New things are hard for people to comprehend; exploring them in public might not make you popular. Popular ideas are rarely truly novel and unique (though they sometimes are!). If you keep a blog about brave new concepts in a world that doesn’t particularly enjoy new concepts, brave or otherwise, does that make you a bad blogger? Does unpopularity always indicate uninterestingness? Were Edward Said and Michel Foucault ever best-selling authors?

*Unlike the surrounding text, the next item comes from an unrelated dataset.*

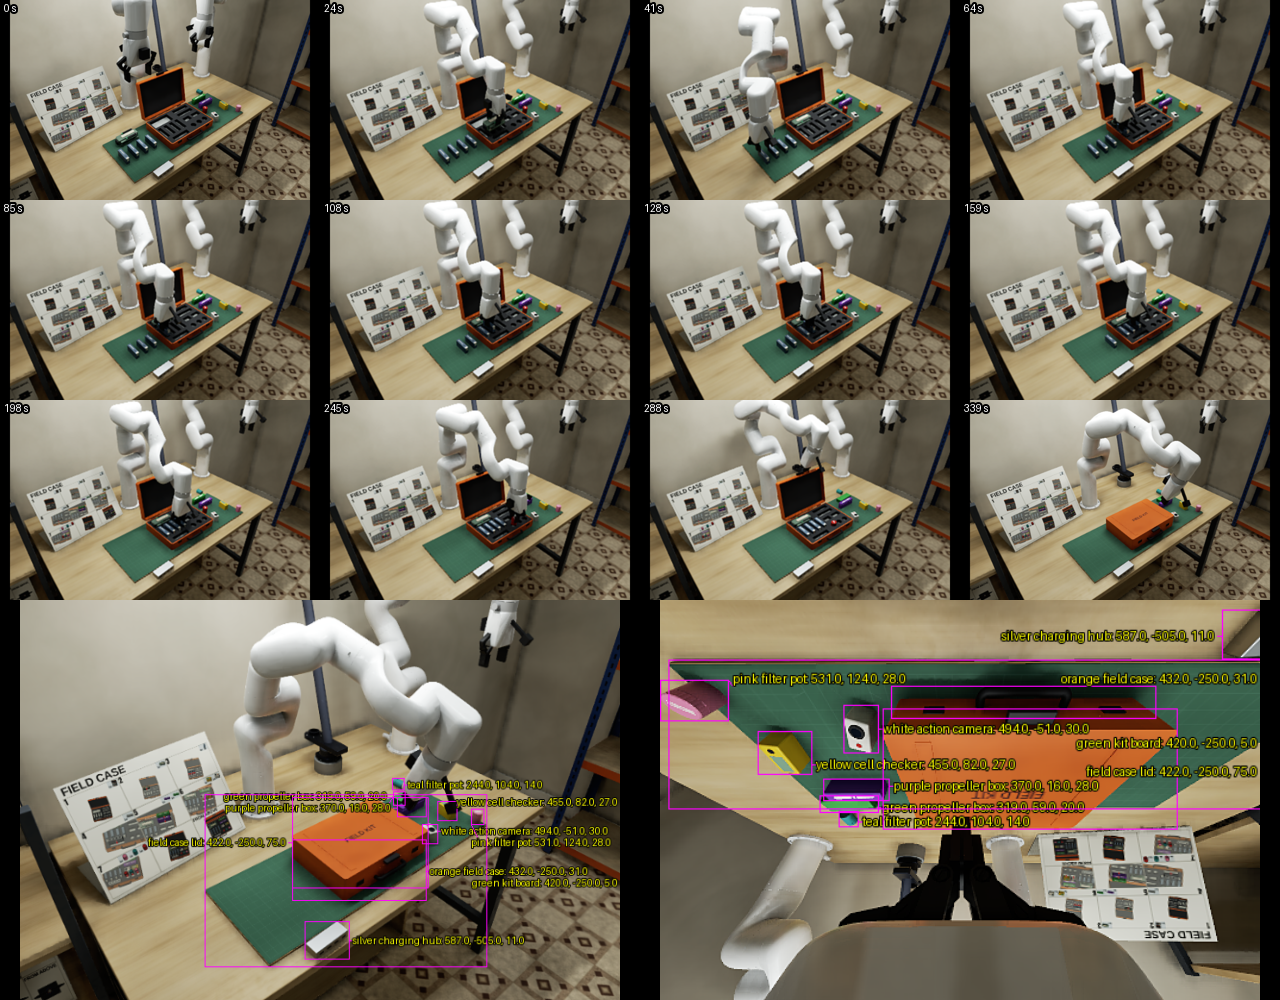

This advice isn’t for “every blogger”; this advice is for corporate, IT-based bloggers hoping to use blogging as a form of viral marketing. I think the questions every blogger should ask him or herself instead are these:

1. What role do I want my blog to play in my life? This question should be revisited on a regular basis.
2. What kinds of things do I want to blog about, and what kinds of things do I not want to blog about? Another question that should be revisited at regular intervals. Is it wise to blog about your husband’s annoying habits? Should you be going on at length about your son’s therapy? Are you going to hurt the ones you love with your random and permanent online etchings?
3. Am I okay with everyone I’ve ever known/met/loved/hated reading everything I write on this blog? Because it’s hanging out there in public (unless I make sure it’s not).
4. Do I need to blog under an assumed name? This is especially important for anyone under the age of 25. You never know when you’re going to change careers and have something you wrote online when you were 15 come back to haunt you. Unless you really trust that you know what you’re doing, the answer to this question is probably yes.
5. What kind of impact does blogging have on me? Do I like it? Some people find blogging boring and/or stressful, but do it because it appears to be the norm in the communities they move within. Some people blog for the sole purpose of collecting comments from readers, and are constantly disappointed when they don’t get what they feel they deserve. Personally, I think blogging is best when it pushes you to think more deeply, make more connections between ideas, and revisit issues more regularly than you would otherwise. If blogging isn’t enriching your life, why do it?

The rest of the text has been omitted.